Look within: what harmony between your body and your soul! When the body is joyous, the soul sings; when the soul rejoices, the body glows. As within you between body and soul, so between Brahman and its body—this vast universe—there is harmony. Man is a small edition of the whole. The entire saga of existence is written within man. Understand one man wholly, and you have understood all existence. Man is a symbol.
What a choreography between your body and your being! Just so is the dance between Brahman and its manifestation.
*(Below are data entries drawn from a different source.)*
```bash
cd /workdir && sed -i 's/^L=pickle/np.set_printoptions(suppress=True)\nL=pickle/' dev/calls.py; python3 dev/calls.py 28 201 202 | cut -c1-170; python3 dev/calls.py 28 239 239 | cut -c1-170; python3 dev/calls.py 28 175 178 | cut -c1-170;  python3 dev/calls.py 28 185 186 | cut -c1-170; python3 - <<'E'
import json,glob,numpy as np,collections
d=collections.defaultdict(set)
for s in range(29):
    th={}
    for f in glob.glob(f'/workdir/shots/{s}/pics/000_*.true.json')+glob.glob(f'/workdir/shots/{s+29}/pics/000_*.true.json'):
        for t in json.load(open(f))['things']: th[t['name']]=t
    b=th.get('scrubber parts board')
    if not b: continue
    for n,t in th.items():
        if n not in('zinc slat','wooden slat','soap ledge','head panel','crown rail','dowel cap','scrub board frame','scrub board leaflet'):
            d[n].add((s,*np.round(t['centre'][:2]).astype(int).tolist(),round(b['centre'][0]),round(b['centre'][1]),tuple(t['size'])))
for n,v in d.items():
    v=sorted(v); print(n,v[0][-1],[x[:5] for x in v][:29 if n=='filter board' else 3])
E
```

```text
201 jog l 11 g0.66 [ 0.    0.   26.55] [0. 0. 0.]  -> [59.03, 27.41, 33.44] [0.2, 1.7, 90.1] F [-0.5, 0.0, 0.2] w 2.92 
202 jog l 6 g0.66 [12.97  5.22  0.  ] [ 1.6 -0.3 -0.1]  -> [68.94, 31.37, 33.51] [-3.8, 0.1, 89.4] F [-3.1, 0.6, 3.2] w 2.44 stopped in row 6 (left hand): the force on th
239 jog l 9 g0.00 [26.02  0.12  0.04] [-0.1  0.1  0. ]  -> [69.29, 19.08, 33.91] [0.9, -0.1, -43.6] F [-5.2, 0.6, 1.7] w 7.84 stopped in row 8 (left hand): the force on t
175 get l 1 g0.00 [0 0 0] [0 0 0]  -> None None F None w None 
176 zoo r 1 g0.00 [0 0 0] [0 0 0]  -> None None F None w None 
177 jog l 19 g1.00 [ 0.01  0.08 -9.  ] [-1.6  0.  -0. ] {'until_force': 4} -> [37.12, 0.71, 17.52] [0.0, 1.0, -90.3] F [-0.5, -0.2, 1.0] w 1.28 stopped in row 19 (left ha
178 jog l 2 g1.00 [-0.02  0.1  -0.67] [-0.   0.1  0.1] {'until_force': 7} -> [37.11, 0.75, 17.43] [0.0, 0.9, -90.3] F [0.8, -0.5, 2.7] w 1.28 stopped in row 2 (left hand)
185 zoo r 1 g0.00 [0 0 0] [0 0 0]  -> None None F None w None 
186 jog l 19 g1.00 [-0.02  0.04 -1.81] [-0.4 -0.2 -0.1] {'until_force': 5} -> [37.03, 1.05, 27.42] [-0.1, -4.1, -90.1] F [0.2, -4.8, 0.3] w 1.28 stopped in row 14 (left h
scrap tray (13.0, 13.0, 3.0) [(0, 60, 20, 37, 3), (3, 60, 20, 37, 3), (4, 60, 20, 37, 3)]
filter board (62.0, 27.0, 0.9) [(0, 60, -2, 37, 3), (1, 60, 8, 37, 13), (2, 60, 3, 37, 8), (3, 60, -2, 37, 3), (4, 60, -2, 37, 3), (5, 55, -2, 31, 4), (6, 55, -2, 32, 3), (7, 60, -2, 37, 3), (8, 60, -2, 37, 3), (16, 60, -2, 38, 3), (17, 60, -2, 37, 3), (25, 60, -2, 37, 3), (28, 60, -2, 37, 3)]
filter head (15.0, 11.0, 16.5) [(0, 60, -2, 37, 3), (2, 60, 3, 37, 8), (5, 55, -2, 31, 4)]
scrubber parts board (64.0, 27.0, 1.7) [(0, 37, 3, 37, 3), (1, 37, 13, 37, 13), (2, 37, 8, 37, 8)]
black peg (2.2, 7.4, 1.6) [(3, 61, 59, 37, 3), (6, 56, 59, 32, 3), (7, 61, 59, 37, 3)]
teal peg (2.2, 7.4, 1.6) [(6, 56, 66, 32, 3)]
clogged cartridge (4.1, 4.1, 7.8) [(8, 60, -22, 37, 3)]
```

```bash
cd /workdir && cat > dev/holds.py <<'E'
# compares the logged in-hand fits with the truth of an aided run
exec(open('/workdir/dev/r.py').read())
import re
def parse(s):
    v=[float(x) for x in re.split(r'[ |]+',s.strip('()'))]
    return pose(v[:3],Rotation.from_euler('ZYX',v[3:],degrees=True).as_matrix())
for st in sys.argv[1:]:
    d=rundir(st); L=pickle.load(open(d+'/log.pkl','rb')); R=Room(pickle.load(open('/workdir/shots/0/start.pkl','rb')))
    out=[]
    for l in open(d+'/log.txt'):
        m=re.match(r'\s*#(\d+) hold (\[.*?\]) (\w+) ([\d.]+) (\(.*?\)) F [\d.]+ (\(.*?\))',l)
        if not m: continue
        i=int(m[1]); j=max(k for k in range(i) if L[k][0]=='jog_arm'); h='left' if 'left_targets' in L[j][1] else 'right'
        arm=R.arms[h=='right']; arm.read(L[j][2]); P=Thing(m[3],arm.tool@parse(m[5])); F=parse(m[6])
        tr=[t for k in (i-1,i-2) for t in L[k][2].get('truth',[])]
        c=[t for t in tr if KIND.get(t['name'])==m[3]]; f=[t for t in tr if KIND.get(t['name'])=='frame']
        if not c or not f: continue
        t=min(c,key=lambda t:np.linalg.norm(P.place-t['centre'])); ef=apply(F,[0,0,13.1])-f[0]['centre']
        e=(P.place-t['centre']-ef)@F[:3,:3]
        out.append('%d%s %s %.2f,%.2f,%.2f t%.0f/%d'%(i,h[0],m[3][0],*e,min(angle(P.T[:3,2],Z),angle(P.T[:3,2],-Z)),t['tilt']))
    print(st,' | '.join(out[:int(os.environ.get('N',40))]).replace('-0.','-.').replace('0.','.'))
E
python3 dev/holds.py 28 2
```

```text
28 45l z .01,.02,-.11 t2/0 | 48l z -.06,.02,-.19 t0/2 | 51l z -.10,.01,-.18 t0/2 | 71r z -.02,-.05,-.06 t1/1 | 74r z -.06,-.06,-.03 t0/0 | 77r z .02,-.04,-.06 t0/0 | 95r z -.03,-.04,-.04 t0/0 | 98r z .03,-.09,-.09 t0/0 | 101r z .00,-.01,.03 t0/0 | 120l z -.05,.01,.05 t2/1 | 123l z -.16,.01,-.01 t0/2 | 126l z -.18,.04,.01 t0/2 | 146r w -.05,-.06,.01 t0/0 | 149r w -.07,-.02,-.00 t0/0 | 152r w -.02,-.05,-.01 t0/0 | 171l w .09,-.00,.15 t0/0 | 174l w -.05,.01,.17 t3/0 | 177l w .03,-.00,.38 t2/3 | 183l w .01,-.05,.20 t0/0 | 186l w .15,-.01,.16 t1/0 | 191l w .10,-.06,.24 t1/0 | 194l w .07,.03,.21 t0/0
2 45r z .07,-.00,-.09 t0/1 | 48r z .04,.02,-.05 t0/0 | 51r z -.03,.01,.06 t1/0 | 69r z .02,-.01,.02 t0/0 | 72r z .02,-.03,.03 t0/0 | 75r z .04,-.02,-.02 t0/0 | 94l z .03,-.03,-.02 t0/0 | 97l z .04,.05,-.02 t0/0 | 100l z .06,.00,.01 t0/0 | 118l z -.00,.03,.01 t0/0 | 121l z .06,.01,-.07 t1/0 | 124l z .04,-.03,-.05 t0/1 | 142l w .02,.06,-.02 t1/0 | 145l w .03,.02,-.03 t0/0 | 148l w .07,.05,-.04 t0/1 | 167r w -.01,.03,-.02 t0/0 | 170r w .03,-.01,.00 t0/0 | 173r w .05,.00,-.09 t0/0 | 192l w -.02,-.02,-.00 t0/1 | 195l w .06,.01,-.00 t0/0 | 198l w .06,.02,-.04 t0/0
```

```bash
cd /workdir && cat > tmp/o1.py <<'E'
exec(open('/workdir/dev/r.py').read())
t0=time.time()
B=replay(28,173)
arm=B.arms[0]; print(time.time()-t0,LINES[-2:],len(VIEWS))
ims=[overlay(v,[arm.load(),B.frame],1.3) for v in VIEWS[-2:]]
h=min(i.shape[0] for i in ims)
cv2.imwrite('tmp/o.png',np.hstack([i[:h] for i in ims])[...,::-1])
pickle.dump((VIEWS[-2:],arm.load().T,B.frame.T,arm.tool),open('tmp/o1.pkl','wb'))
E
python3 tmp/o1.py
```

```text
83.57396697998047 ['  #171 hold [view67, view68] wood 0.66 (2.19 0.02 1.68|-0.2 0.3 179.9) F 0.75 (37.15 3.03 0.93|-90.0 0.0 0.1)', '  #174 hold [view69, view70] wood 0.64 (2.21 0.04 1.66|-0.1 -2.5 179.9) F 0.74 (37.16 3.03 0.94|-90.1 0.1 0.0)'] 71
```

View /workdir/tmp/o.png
Shankara fell into trouble—definitions lead to trouble. He was asked again and again—and across a thousand years his followers have no answer: If Brahman is true and maya false, whence this maya? Everything arises from Brahman, the sole source. Then maya must also arise from Brahman—whence else? There is nothing other than Brahman; it is all-pervading, the only existence.
Brahman means the vast, the all-expanding, the all-pervading. Not an inch is without it. Whence then maya?
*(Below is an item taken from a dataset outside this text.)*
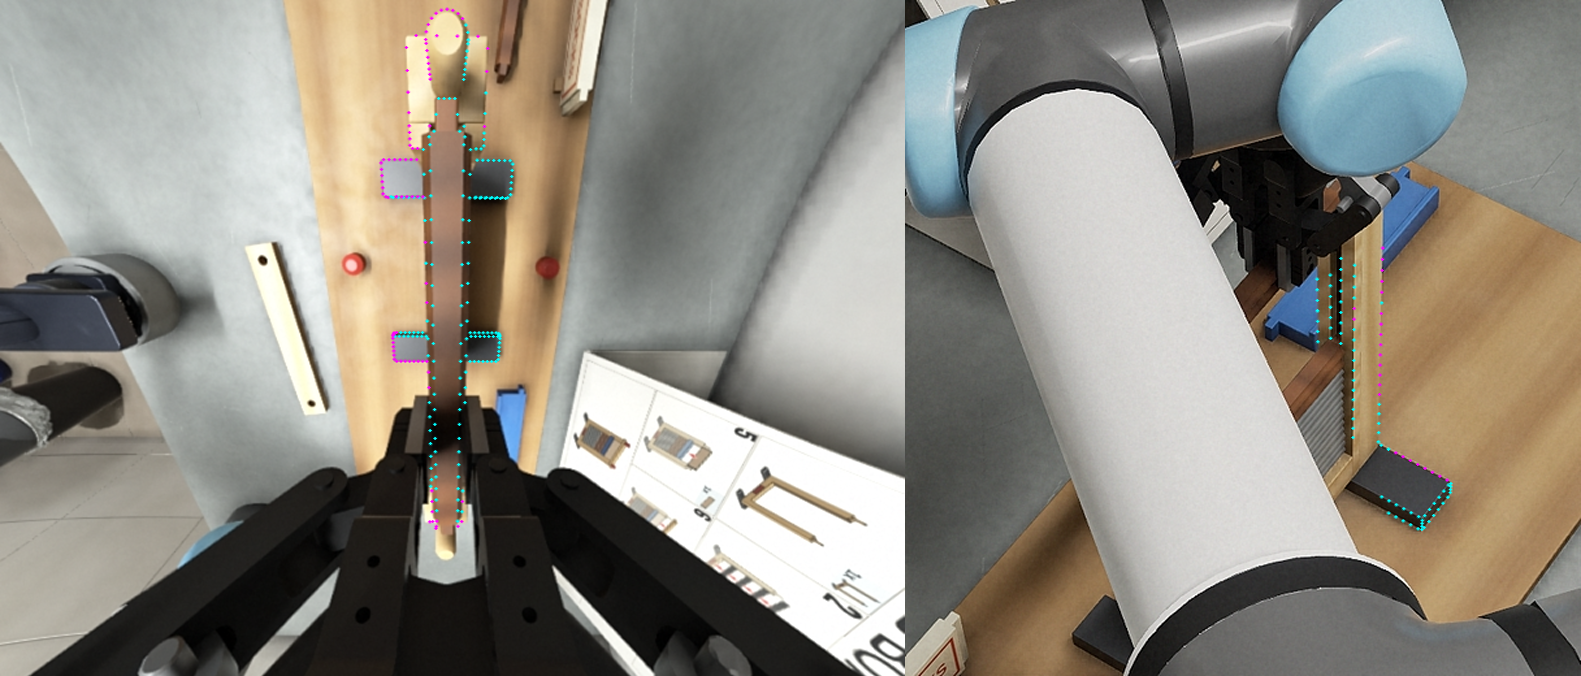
So patchwork is needed—useless patchwork that convinces no one except those eager to be deceived. The question is straight; it admits no answer. If maya comes from Brahman, a problem: how can the false arise from the true? If it comes from somewhere else, we must accept another source besides Brahman. Then there are two realities; then which is greater? Clearly, the second seems stronger, for it holds most people; Brahman touches seldom a rare one in millions. The “second Brahman” seems to win the elections!
So you cannot accept another source. Only one option remains: maya from Brahman. Then how can false bloom on the tree of truth? True roots, true branches, false flowers—impossible. From truth only truth can arise.
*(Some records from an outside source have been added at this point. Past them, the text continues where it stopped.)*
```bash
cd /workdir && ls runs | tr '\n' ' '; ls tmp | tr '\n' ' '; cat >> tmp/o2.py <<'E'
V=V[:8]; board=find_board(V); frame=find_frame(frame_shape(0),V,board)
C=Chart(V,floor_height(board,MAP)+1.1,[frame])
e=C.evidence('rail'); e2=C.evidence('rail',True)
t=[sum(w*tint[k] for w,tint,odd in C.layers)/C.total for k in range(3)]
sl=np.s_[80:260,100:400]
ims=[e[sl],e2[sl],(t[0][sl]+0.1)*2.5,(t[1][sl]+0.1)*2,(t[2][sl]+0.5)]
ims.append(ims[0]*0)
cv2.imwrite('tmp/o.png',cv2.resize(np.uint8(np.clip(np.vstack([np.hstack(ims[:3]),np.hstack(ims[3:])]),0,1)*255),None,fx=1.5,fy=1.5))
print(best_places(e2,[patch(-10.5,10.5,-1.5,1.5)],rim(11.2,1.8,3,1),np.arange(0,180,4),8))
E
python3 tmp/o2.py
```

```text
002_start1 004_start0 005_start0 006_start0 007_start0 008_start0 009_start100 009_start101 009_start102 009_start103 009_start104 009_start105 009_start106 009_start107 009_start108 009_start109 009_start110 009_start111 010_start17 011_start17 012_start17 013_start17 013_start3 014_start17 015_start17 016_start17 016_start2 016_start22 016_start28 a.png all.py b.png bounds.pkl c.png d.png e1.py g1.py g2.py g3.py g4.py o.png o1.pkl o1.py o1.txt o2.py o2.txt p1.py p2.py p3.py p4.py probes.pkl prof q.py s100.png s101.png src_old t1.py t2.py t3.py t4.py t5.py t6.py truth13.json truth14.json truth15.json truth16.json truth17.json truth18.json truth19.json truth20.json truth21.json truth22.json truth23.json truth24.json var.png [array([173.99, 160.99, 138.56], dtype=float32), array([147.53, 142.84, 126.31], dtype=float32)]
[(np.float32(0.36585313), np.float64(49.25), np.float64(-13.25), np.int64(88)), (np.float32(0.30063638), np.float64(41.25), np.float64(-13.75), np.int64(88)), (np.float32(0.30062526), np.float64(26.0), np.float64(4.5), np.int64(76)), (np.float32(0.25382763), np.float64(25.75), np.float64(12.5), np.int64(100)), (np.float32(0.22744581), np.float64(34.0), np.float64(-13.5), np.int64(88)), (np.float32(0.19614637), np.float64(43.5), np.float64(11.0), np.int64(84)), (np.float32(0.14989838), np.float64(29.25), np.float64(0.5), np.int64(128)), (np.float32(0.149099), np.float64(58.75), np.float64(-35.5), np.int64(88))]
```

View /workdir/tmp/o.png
Shankara, tangled in his definition, invited blows; and he has been pummeled for a thousand years—inevitably. He is responsible.
I hold that this world expands from Brahman; it is Brahman’s expression, its play, its celebration. These colors are his, these flowers his. These personalities are his, these forms and names are his. He is in the mountains, in rivers, in waterfalls, in humans, animals, birds. Within all this diversity, he alone is. I cannot call this diversity false—because then I must either call Brahman false too (for false begets false), or accept both as true.
There have been those, like Nagarjuna, who called both false. His logic is sharper than Shankara’s; Shankara cannot stand before him. Nagarjuna said: if the world is false, so is Brahman. Just where I grip Shankara, Nagarjuna grips him too—but he extends Shankara’s logic further: “If the flower is false, how can the tree be true?” His argument is like mine, though he takes it to another dimension which I do not accept, for he gets entangled there. When asked, “If all is false, whom are you teaching? The world is false, you are false,”—at least Shankara preserved a true self. Nagarjuna says: “If the seen is false, how can the seer be true? The seer too is false. All is false.”
But then: if all is false, whom are you addressing? There is no snake—and you thrash with a stick; but there is no stick either, and no thrasher.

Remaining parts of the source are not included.